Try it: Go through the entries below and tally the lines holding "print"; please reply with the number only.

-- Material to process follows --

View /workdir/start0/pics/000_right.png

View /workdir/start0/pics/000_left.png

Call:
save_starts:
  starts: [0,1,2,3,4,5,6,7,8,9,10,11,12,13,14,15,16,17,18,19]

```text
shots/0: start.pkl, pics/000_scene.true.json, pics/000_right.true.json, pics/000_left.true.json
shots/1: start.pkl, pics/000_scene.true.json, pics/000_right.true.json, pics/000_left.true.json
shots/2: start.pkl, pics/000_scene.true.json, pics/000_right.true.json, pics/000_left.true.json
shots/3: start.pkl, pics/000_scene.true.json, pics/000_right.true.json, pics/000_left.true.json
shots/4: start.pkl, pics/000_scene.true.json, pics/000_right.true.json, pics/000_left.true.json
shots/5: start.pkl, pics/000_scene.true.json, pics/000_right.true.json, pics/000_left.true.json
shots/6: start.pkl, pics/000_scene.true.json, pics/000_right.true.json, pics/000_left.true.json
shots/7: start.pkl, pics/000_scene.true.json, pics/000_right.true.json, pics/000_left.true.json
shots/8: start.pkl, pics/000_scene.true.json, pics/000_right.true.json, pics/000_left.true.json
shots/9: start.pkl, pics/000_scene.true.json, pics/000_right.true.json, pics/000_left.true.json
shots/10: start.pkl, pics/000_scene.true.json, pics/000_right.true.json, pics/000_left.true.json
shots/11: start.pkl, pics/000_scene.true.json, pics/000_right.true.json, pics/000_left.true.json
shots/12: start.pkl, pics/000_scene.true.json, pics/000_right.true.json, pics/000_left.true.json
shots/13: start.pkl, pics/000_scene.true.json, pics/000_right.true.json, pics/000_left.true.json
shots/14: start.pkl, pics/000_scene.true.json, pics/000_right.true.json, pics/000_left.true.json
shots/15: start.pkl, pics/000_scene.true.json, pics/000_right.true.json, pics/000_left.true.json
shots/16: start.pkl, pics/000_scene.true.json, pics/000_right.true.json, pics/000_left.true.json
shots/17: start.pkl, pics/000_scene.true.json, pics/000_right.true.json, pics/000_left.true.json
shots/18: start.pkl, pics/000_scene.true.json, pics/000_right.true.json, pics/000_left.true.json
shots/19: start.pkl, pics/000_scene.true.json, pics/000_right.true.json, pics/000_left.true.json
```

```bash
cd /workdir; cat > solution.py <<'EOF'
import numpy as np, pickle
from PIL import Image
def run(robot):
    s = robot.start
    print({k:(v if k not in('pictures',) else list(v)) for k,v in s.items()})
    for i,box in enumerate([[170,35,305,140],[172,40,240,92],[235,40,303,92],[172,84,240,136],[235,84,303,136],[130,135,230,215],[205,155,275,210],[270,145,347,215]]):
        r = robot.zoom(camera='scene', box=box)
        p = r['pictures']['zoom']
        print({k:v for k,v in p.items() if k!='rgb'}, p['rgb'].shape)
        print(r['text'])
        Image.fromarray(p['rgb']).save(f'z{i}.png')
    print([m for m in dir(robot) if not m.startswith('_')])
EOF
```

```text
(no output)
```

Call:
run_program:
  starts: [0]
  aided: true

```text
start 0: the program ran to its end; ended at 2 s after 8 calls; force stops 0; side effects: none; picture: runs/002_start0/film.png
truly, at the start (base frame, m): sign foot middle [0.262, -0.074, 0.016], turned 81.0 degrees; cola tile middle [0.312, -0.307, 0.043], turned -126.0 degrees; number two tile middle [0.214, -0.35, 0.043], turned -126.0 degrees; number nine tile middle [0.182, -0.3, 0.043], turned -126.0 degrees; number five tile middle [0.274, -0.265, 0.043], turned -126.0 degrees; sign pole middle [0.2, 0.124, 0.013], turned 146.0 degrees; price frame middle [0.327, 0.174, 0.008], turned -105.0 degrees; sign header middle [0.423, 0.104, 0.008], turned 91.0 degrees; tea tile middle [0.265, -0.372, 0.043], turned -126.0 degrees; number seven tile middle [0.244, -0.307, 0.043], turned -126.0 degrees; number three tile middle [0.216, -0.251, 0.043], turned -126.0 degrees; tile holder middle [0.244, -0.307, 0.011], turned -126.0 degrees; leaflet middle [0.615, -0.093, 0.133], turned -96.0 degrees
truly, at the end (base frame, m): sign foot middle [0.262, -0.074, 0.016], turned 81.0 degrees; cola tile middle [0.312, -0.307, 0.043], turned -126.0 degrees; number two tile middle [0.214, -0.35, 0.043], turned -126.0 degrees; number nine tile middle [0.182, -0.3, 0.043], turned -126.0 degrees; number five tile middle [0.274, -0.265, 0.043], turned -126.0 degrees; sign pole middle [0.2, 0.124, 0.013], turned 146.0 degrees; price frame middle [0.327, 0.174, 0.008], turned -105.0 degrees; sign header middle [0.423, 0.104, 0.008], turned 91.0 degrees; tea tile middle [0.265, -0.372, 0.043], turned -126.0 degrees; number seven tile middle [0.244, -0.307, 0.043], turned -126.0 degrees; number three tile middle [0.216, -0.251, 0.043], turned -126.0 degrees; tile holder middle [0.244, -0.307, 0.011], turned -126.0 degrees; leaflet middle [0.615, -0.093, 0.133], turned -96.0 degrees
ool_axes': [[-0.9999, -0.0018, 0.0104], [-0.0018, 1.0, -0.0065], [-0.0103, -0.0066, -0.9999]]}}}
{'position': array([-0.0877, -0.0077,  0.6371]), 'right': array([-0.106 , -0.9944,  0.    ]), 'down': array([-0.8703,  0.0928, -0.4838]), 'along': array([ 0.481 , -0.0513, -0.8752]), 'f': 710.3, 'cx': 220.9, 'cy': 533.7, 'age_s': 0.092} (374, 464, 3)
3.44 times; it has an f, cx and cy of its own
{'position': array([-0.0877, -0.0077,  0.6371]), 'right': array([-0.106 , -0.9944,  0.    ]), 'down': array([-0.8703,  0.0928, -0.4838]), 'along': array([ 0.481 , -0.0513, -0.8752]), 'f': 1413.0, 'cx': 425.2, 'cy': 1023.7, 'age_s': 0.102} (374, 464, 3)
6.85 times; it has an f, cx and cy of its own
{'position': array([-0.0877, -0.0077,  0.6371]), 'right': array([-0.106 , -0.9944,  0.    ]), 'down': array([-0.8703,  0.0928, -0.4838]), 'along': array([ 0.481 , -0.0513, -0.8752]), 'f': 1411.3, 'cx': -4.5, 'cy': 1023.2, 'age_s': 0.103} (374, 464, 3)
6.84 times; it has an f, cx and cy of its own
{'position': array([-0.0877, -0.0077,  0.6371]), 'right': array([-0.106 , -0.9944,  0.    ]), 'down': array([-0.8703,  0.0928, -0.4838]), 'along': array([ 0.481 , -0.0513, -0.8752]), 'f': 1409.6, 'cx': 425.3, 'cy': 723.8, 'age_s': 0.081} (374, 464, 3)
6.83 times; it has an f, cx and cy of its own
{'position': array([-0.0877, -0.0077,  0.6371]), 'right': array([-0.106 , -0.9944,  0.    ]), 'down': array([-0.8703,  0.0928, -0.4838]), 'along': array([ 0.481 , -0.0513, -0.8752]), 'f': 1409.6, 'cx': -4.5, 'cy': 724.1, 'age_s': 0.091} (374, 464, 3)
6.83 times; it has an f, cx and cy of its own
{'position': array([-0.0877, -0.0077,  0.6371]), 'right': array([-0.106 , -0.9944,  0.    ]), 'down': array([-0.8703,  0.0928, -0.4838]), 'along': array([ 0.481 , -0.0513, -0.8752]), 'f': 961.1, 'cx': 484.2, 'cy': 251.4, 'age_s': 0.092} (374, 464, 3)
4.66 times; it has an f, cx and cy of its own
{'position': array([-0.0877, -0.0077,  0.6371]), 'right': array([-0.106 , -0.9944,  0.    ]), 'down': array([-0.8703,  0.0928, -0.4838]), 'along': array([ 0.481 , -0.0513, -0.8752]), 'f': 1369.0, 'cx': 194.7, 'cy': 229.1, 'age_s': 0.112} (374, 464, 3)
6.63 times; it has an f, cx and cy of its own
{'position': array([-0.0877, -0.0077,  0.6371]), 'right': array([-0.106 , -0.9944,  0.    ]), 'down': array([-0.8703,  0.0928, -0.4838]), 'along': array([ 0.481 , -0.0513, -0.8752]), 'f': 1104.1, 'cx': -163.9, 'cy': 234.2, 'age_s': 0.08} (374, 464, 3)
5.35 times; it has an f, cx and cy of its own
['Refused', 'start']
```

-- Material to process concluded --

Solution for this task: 4